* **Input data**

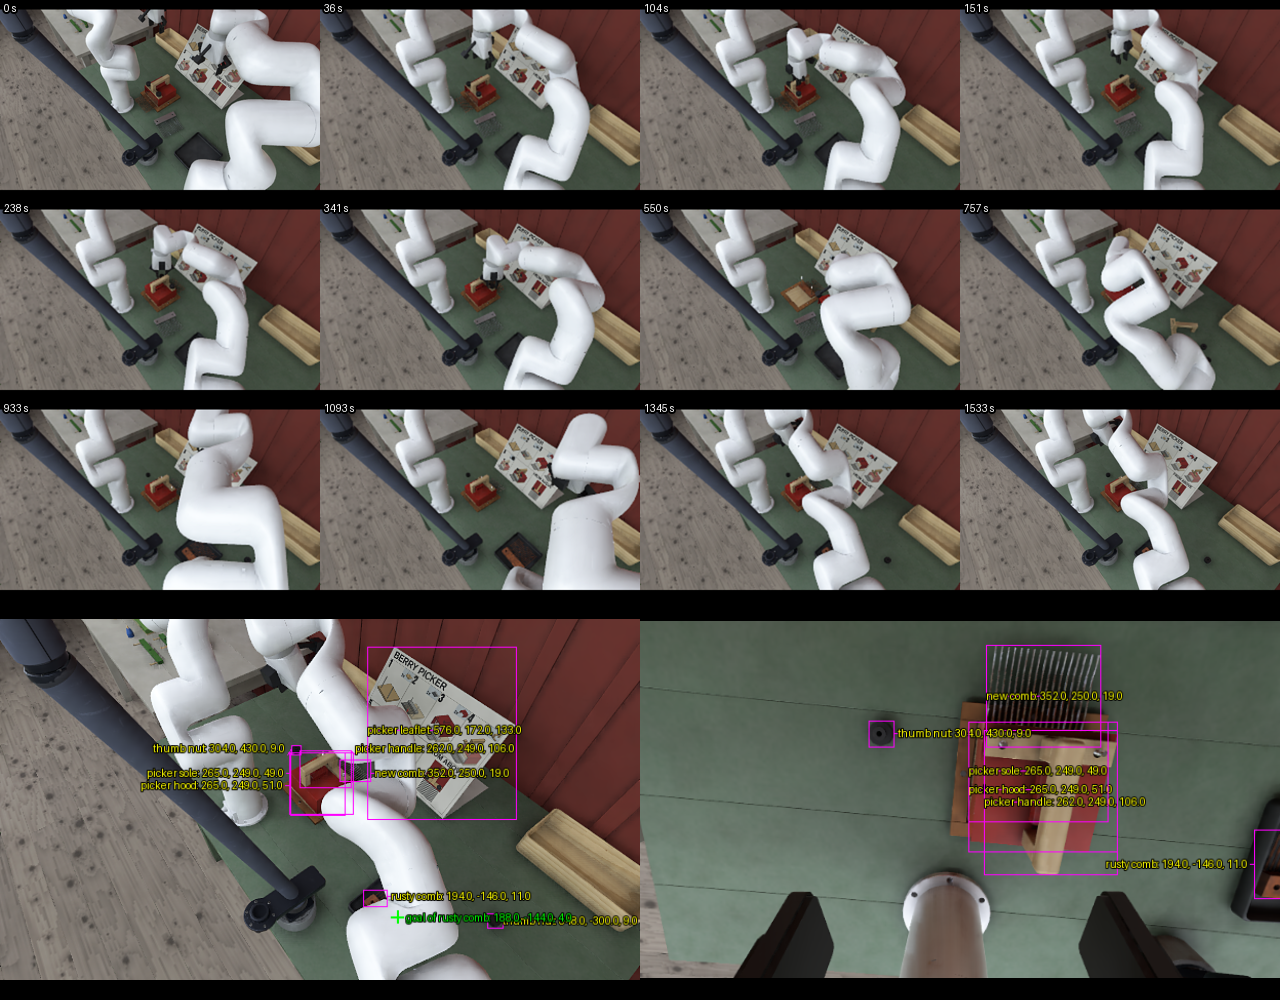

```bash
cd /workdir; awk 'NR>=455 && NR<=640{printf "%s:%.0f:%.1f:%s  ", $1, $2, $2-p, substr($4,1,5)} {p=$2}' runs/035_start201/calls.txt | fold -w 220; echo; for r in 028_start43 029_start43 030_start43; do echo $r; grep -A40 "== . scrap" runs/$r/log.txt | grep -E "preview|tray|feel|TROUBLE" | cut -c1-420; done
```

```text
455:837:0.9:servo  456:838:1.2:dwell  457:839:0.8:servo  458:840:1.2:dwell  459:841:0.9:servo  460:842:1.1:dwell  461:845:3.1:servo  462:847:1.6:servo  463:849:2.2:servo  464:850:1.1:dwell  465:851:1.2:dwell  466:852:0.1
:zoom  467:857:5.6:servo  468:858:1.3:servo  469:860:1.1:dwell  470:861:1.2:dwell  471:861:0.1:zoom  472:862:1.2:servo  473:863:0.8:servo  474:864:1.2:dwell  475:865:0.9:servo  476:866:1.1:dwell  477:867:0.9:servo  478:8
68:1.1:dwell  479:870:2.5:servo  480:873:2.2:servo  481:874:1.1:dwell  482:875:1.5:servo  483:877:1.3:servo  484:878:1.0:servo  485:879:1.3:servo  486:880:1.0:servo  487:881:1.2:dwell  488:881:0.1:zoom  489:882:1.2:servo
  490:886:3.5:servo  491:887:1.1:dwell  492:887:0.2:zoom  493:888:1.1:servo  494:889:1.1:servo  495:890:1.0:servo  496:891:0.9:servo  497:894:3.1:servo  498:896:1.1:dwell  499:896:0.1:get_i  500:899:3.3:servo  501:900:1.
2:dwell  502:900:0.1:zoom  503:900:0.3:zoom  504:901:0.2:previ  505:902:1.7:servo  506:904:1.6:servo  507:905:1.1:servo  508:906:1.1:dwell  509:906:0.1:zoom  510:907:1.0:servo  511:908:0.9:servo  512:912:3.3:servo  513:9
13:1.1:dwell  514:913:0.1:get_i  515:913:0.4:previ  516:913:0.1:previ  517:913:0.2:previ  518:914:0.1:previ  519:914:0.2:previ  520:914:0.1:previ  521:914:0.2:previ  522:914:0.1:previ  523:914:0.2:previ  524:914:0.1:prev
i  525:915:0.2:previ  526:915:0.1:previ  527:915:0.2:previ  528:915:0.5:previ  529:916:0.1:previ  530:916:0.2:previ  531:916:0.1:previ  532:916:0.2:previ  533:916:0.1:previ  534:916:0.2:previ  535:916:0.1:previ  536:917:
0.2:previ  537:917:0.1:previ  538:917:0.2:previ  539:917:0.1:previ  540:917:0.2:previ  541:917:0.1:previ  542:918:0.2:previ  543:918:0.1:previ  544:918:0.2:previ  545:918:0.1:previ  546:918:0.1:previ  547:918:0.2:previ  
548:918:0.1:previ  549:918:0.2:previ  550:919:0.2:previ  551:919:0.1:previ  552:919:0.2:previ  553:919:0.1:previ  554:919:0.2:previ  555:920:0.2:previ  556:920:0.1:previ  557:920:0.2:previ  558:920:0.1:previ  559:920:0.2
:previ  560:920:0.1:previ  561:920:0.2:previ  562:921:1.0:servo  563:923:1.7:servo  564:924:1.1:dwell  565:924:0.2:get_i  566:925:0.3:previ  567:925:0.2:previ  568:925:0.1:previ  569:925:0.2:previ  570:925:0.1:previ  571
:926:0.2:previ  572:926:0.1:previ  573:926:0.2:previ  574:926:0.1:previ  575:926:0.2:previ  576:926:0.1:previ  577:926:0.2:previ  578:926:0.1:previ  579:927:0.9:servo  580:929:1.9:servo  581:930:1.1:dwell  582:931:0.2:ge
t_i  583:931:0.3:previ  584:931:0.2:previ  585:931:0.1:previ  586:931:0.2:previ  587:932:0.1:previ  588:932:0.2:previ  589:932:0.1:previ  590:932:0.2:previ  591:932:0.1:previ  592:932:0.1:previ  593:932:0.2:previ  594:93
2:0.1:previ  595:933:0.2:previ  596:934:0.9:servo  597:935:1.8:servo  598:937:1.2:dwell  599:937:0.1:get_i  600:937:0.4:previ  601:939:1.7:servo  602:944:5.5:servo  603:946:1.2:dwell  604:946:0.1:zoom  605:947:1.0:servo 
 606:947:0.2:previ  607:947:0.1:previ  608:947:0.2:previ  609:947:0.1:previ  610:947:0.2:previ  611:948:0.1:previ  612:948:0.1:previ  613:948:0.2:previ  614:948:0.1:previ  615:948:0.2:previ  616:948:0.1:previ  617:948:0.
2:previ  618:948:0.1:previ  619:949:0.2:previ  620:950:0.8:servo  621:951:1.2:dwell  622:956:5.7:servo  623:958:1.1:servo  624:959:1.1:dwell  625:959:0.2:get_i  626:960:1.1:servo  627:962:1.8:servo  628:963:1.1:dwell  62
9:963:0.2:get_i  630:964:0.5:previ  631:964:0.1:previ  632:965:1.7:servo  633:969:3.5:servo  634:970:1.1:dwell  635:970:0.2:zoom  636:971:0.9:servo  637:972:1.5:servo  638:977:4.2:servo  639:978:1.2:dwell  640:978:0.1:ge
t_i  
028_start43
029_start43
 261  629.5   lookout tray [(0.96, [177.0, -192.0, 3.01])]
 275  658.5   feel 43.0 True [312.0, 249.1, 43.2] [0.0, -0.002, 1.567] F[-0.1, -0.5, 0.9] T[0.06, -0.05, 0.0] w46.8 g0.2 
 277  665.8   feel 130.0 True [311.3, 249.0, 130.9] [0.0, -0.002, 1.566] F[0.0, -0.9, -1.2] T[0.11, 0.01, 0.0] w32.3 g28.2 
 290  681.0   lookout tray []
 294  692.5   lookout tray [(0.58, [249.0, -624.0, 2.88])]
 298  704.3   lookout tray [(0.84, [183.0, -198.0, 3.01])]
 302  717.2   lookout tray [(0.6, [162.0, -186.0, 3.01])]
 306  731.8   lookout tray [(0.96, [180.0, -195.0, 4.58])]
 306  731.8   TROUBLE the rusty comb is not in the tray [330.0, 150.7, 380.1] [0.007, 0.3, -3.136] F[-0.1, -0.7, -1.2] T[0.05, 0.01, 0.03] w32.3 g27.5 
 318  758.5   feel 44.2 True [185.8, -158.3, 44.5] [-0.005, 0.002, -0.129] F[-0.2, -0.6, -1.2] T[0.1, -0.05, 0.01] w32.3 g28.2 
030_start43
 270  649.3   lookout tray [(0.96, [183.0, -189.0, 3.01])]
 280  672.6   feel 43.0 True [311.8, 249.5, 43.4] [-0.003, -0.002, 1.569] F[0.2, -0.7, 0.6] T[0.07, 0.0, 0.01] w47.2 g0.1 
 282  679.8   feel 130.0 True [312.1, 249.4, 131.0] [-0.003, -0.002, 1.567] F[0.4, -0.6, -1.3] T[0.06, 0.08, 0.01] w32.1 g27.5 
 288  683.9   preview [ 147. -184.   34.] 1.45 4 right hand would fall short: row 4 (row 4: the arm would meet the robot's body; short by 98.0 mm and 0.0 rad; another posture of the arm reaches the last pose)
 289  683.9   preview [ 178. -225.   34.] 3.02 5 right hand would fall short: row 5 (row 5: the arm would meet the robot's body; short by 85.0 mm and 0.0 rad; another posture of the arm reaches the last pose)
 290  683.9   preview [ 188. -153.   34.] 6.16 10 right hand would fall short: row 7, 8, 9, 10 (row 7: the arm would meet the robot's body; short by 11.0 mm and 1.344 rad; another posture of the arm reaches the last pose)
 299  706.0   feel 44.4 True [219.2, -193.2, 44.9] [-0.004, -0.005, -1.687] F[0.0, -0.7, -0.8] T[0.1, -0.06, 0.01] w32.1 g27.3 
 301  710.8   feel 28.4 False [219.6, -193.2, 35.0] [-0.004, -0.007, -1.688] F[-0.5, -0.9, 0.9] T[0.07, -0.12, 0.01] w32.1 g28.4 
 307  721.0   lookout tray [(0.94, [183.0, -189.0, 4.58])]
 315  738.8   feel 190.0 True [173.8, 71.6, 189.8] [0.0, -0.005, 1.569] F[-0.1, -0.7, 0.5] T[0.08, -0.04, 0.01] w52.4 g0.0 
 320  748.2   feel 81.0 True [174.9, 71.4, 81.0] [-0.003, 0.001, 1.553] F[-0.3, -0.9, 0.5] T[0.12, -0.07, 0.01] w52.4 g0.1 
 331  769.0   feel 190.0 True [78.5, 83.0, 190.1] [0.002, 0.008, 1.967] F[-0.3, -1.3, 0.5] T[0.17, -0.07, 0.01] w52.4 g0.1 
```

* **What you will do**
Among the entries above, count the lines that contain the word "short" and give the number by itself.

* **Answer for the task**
3